Дерзкий Гоголя приехал в дорогом одеянии с галунами, слез с коня, гордо посмотрел вокруг. Такой высокий и смуглый детина, веселый и под хмельком. Постучал рукоятью сабли в дверь. Слуги логофэта поклонились ему; оставив двери широко открытыми, повели его в дом. У дверей стали люди атамана Гоголи. Потом разбойник вышел, хлопнул своих товарищей по плечу и сказал им: «Гайдамаки, маем добру работу»…
Иосип отпил вина из кружки, поставленной Симоном на подоконник.
— Когда это случилось? — хрипло спросил старый Ждер.
— В четверг на той неделе, девять дней тому назад. В доме логофэта были потом и другие встречи со странными людьми; но глаза и уши нашего хозяина Дэмиана, — а эти глаза-то и уши нашлись среди слуг боярина Миху, — уведомили нас, что на тех встречах речь шла не о Каталане.

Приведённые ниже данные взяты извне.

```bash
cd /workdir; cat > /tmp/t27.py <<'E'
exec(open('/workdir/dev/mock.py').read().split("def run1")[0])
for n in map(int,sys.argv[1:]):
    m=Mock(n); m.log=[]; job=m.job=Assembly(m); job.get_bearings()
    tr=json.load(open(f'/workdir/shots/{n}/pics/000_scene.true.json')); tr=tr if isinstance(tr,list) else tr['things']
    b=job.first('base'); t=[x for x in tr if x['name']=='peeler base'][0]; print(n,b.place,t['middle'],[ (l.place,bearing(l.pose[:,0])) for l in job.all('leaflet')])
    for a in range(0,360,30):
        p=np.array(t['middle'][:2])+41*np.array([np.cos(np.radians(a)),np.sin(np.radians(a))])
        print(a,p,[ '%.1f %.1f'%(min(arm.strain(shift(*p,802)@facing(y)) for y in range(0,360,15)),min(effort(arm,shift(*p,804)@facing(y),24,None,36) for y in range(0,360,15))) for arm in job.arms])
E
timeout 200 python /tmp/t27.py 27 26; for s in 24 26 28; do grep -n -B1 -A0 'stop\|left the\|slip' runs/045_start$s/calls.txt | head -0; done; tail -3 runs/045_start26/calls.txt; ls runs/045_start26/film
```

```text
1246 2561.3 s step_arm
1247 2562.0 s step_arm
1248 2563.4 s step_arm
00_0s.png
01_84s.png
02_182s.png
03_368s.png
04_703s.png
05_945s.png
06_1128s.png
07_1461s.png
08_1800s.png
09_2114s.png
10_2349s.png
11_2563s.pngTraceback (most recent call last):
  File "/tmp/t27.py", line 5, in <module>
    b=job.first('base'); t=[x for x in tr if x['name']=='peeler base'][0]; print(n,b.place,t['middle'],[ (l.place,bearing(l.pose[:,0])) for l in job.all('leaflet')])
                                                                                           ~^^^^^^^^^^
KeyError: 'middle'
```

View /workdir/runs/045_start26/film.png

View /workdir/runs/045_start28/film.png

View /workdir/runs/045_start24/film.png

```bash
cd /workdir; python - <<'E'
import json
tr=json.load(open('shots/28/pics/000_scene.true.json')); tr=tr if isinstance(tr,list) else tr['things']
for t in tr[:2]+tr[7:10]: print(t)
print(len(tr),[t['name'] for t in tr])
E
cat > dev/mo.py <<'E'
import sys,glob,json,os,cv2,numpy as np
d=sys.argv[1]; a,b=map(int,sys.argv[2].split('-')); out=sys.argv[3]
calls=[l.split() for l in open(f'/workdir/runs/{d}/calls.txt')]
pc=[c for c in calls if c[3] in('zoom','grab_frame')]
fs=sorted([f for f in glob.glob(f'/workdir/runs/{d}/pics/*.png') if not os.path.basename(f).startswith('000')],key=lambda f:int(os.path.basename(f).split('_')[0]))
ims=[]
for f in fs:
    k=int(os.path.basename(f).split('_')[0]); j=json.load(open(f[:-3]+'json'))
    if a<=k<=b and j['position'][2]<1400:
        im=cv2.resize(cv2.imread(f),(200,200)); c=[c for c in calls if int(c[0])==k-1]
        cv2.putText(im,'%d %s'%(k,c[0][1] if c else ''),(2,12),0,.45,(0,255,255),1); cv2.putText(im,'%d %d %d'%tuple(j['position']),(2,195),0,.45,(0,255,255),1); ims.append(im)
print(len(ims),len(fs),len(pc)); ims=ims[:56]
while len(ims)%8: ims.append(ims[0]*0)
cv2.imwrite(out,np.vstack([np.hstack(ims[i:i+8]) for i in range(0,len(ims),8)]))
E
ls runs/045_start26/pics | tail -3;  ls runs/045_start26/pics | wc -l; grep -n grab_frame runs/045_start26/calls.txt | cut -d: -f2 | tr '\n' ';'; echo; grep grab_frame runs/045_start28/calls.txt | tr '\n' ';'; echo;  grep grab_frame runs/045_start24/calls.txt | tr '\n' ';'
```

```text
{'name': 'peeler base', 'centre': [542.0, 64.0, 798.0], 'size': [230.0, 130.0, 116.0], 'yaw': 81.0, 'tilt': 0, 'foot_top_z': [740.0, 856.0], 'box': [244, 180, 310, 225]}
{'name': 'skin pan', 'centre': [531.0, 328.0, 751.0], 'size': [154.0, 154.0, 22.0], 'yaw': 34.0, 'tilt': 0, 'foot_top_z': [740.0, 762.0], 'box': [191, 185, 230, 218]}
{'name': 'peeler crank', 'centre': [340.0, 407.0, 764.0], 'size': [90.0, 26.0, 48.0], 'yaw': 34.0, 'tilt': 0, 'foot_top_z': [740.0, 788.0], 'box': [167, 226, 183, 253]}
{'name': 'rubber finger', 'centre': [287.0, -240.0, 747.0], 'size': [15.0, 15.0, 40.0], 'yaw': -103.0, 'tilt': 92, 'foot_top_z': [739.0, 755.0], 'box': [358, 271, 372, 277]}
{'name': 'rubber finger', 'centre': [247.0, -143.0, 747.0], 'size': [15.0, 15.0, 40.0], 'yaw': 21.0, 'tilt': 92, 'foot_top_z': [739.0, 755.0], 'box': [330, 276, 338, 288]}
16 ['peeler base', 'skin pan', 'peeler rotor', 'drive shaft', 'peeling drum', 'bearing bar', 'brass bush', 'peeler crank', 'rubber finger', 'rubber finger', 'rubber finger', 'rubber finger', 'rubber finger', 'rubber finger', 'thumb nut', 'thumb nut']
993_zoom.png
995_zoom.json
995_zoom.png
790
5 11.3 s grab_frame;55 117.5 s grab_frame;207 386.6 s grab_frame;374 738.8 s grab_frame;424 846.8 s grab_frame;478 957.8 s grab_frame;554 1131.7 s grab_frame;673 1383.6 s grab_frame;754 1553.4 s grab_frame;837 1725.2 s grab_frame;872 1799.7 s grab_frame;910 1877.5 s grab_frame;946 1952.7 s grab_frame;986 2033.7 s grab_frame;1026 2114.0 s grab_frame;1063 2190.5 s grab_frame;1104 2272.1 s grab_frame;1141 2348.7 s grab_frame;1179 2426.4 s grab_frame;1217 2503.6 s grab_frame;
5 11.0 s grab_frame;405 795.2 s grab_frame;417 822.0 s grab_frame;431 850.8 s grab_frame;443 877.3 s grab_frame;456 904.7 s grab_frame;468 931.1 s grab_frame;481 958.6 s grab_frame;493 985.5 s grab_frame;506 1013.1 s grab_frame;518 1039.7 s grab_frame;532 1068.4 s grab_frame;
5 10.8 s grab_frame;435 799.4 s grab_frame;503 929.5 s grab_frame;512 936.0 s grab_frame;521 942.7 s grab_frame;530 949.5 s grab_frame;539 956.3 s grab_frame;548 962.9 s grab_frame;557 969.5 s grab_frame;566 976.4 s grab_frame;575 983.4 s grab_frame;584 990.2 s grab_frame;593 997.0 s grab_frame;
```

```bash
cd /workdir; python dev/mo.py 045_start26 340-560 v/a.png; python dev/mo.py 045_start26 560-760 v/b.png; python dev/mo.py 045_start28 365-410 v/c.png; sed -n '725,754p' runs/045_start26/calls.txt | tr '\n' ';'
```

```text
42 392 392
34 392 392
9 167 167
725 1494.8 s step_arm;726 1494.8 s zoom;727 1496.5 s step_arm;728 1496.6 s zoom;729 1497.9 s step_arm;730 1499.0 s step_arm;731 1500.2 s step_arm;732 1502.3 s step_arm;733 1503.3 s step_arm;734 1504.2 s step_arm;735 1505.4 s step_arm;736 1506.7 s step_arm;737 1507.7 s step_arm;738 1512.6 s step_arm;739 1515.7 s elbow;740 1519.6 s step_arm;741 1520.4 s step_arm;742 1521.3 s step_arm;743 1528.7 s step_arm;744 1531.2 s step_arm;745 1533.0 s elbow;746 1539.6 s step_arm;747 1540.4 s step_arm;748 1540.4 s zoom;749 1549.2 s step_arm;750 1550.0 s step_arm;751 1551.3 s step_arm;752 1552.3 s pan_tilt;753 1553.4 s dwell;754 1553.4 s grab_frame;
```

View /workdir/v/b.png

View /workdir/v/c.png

Что-то, конечно, есть, потому что люди, с которыми тайно держит совет логофэт Миху, — известные воины, служившие шляхтичам или в порубежных крепостях. А вот что они затевают, мой хозяин еще не дознался. Возможно, кто-нибудь уговорил короля послать войско за Черемуш-реку да осадить Сучаву, и логофэт готовит ему подмогу. А возможно и другое. Дайте срок, проведаем. Но мне уже нельзя было задерживаться во Львове. Привез я эту весть, чтобы вы готовились… Так велел сказать вам мой хозяин. Низко кланяюсь вашим милостям.